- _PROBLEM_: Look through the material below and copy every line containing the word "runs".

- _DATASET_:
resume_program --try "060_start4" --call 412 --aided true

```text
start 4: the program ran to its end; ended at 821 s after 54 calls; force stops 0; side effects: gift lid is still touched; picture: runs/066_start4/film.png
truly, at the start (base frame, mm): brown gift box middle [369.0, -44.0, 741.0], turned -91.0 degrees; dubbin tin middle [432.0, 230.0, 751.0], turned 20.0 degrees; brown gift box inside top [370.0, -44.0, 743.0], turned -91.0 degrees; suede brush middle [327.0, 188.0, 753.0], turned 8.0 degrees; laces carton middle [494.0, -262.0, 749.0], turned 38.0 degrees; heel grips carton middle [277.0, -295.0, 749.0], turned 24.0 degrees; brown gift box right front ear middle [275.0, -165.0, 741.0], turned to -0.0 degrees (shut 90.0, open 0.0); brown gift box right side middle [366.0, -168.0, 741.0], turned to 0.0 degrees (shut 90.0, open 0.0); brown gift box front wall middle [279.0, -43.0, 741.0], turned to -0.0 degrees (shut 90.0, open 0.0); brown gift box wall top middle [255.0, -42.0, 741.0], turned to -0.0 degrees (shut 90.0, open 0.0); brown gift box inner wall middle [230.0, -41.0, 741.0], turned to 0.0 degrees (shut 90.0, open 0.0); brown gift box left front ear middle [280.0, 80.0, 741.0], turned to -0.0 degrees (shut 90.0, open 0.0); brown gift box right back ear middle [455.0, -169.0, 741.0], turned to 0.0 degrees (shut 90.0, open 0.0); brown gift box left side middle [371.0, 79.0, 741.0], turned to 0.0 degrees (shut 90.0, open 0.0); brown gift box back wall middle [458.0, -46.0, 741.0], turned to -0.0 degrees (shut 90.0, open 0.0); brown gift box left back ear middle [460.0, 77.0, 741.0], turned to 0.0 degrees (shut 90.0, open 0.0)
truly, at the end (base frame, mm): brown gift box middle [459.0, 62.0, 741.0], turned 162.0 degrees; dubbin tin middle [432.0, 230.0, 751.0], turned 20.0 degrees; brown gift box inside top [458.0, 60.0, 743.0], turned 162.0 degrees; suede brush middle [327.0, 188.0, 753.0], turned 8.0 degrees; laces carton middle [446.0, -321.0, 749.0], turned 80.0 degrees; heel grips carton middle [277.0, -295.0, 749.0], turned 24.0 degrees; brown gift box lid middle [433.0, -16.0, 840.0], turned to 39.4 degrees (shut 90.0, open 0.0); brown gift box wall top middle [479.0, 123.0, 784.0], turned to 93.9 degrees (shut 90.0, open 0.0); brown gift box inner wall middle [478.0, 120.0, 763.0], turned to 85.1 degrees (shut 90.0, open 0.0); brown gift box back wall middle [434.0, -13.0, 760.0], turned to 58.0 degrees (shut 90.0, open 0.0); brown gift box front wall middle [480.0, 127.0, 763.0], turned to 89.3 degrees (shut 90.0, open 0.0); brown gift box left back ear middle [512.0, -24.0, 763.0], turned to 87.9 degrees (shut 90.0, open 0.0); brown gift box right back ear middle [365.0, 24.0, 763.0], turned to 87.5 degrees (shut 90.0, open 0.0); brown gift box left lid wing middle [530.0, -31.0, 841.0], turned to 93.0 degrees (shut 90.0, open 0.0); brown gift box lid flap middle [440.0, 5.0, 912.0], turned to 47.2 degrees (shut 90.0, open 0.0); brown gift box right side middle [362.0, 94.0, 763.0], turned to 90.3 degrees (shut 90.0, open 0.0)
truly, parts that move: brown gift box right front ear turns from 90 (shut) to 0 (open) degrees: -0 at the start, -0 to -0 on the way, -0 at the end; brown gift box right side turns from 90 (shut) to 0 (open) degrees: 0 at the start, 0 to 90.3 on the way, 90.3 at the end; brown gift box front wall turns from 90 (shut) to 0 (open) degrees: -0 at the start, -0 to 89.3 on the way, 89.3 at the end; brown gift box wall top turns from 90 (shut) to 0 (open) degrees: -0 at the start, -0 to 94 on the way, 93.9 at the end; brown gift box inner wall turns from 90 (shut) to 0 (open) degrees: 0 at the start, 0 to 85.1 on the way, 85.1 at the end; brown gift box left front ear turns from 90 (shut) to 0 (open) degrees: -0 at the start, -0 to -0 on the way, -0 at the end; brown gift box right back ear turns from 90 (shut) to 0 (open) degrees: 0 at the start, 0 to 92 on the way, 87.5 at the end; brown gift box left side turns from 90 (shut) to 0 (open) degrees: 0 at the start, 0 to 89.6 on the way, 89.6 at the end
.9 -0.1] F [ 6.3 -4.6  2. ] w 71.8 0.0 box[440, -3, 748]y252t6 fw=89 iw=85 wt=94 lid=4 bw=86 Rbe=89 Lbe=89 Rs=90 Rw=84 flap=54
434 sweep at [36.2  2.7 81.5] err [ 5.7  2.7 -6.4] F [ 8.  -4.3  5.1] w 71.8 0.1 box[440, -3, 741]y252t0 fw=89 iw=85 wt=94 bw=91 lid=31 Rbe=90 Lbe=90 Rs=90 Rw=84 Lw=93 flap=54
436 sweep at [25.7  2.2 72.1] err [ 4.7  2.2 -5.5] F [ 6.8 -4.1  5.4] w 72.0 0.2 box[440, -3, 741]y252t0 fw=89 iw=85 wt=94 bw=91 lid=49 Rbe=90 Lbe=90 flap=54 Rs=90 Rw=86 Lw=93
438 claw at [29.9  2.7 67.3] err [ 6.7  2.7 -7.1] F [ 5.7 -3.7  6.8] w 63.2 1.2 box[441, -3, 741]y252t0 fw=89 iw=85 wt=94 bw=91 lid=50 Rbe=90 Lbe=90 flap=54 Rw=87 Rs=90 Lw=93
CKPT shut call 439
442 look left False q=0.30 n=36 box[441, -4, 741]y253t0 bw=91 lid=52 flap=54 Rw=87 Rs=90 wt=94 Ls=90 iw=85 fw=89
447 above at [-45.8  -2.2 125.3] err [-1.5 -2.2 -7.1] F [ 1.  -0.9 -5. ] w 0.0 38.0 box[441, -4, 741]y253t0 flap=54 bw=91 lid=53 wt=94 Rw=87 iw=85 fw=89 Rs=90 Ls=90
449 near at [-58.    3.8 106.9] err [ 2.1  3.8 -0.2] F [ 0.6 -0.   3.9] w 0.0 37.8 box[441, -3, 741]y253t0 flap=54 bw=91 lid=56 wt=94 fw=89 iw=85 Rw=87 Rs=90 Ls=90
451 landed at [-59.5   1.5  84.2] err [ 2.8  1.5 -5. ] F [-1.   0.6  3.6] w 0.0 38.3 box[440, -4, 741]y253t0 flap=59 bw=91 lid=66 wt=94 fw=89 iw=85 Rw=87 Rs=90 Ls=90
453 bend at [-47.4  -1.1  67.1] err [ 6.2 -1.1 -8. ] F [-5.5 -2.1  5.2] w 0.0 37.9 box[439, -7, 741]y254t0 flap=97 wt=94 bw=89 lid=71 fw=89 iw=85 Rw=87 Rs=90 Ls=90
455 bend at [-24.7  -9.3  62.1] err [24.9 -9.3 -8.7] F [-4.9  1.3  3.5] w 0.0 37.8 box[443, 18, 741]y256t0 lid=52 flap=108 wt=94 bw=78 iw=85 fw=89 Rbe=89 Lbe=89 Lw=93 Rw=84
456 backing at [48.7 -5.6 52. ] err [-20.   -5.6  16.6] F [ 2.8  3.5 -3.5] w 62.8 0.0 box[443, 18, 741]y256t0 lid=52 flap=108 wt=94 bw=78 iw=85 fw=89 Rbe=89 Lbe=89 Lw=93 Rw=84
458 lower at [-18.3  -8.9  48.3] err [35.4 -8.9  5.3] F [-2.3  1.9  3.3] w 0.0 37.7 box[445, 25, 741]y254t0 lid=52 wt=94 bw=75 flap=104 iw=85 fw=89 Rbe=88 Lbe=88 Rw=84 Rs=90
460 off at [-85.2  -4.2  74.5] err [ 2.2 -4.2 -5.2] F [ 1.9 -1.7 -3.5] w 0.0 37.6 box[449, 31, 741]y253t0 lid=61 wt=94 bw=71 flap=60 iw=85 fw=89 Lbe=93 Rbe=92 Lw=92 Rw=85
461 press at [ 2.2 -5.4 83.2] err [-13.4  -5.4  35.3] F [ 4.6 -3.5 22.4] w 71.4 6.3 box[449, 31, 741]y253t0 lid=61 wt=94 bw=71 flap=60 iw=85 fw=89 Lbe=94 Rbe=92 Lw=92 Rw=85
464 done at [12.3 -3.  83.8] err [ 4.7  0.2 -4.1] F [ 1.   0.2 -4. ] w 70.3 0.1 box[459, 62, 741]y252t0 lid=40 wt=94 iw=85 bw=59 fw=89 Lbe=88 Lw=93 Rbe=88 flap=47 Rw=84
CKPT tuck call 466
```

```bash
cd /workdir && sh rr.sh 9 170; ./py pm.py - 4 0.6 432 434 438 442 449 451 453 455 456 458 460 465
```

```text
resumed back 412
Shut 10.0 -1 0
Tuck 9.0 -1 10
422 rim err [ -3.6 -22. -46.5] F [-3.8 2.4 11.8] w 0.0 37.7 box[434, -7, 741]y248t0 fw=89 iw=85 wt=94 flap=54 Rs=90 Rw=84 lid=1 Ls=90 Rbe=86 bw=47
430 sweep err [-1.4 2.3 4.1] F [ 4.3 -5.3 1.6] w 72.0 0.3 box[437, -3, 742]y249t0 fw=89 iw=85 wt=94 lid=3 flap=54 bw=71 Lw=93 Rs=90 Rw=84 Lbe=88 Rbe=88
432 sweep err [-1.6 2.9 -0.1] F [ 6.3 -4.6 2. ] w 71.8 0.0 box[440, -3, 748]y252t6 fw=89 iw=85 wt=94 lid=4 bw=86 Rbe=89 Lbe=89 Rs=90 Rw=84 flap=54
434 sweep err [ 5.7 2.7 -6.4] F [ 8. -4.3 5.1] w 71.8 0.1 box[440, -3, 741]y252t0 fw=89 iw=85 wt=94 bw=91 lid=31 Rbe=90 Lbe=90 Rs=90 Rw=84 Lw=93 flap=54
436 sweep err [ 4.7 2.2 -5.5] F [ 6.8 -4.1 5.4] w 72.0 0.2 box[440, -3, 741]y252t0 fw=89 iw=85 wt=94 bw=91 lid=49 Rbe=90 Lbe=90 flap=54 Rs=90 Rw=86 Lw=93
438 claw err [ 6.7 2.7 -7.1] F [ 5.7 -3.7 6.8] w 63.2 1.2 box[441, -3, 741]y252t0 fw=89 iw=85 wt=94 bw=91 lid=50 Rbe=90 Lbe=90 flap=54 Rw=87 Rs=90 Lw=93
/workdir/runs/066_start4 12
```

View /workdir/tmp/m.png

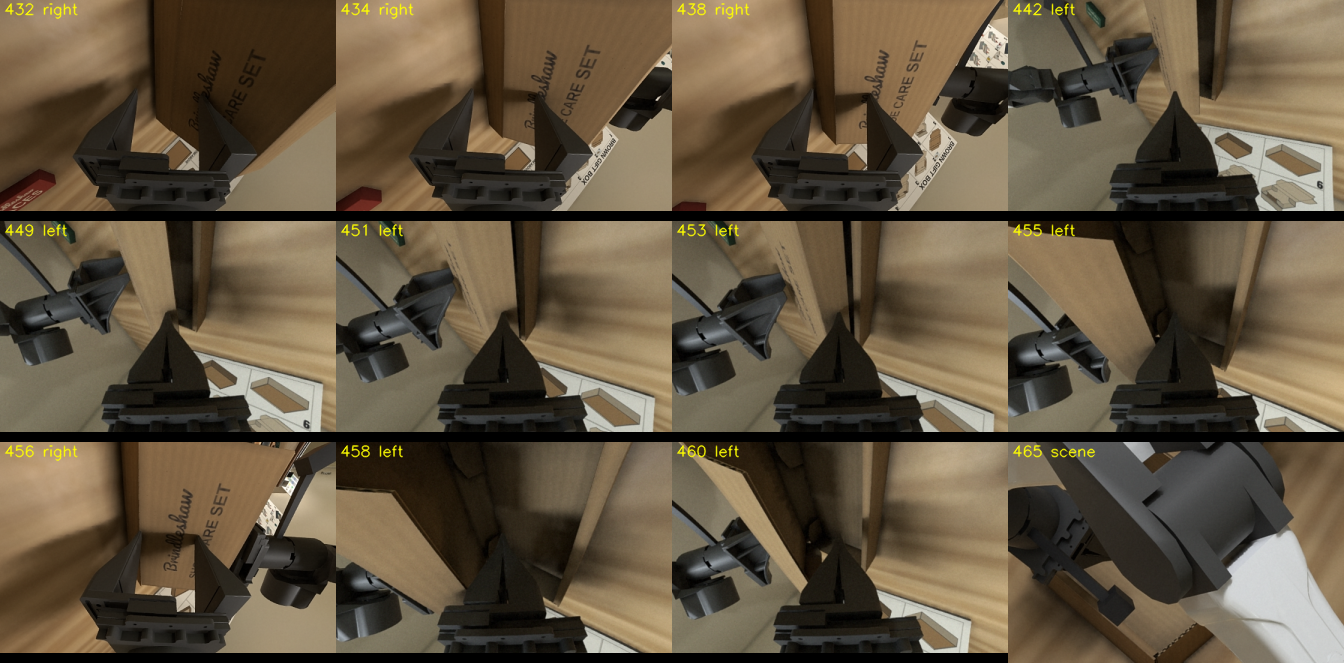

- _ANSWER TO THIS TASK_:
start 4: the program ran to its end; ended at 821 s after 54 calls; force stops 0; side effects: gift lid is still touched; picture: runs/066_start4/film.png
/workdir/runs/066_start4 12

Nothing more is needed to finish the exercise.